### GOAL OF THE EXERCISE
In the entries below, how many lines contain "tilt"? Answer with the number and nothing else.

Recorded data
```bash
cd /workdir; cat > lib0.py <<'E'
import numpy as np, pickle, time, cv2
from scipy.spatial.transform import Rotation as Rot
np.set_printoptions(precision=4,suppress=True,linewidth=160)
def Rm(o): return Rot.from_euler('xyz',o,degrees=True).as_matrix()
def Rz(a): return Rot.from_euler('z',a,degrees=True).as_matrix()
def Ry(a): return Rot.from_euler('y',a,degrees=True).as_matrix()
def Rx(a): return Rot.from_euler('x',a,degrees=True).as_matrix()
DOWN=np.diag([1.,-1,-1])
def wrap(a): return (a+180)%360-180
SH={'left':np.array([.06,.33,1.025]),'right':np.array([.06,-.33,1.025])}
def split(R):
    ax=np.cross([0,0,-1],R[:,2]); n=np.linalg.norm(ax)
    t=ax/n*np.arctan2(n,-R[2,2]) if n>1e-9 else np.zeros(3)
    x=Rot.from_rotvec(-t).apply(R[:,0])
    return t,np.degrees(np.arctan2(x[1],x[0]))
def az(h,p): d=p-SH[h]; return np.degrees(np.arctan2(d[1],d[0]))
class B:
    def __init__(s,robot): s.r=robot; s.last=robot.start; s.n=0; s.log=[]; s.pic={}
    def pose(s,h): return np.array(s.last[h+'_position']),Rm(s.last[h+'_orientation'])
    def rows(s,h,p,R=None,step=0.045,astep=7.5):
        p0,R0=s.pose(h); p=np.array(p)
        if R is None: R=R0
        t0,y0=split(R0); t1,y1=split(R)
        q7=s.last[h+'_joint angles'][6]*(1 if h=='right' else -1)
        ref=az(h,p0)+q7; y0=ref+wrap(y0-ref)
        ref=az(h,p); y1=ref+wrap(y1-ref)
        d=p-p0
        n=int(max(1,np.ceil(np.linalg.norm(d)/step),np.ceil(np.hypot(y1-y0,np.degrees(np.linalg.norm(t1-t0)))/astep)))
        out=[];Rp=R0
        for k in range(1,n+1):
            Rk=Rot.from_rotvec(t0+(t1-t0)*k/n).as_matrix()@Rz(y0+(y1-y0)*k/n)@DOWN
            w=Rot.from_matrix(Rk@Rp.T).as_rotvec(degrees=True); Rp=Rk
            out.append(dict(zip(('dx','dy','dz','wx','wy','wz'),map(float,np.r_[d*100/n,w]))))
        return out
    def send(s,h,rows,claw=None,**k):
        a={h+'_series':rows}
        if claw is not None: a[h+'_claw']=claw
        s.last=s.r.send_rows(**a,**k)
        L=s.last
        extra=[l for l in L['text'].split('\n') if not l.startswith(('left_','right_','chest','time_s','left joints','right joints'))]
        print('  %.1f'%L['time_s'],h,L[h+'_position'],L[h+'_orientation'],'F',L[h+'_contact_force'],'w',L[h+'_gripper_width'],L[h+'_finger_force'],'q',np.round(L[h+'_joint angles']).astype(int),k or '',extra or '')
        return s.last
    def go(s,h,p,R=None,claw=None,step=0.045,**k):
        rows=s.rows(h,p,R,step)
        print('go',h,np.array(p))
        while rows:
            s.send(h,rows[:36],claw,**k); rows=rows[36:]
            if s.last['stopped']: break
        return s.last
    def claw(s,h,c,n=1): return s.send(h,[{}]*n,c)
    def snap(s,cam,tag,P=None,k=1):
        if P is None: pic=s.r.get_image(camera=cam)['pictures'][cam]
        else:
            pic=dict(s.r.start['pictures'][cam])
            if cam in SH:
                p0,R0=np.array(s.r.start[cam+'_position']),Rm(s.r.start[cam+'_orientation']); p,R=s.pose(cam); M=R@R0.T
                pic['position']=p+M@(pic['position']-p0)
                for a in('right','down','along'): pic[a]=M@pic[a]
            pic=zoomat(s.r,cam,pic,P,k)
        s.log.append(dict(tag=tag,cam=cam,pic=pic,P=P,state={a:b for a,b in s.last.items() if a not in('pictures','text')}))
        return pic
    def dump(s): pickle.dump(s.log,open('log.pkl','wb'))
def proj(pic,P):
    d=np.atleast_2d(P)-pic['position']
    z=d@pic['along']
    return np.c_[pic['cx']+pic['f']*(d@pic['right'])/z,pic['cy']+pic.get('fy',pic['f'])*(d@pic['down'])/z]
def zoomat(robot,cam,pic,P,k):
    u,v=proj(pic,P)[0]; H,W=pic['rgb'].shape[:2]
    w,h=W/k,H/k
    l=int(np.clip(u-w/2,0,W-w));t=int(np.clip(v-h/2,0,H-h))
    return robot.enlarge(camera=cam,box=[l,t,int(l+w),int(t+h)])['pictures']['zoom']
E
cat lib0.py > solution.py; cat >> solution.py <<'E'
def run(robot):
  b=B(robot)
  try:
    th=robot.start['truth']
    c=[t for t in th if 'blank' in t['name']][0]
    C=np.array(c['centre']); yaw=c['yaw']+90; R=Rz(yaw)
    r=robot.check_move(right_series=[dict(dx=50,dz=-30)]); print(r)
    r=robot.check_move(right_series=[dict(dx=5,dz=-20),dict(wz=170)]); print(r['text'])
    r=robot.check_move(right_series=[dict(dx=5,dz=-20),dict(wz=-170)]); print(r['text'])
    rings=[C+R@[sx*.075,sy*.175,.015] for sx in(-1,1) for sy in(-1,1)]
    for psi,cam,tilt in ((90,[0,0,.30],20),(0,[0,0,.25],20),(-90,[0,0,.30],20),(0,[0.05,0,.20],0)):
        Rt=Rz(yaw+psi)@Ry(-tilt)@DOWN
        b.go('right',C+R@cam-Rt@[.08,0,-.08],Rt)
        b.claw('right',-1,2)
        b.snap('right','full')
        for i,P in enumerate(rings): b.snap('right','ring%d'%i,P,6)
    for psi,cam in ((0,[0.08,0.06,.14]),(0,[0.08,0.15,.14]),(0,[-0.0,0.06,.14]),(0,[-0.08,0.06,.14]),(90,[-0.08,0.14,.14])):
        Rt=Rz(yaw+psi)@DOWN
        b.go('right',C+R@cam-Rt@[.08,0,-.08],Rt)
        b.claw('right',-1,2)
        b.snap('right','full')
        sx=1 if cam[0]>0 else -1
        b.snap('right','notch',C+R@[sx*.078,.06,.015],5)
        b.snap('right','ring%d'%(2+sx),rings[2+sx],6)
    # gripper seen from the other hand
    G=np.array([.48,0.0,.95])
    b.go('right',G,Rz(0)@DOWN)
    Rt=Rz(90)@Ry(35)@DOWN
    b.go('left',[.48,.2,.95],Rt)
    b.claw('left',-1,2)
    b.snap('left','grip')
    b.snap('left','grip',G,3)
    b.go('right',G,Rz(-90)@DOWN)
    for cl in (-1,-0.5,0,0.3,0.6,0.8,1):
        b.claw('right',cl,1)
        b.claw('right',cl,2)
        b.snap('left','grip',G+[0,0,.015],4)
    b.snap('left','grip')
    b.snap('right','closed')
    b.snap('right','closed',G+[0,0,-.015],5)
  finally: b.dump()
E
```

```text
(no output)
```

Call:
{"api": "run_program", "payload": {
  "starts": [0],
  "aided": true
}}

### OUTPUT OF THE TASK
2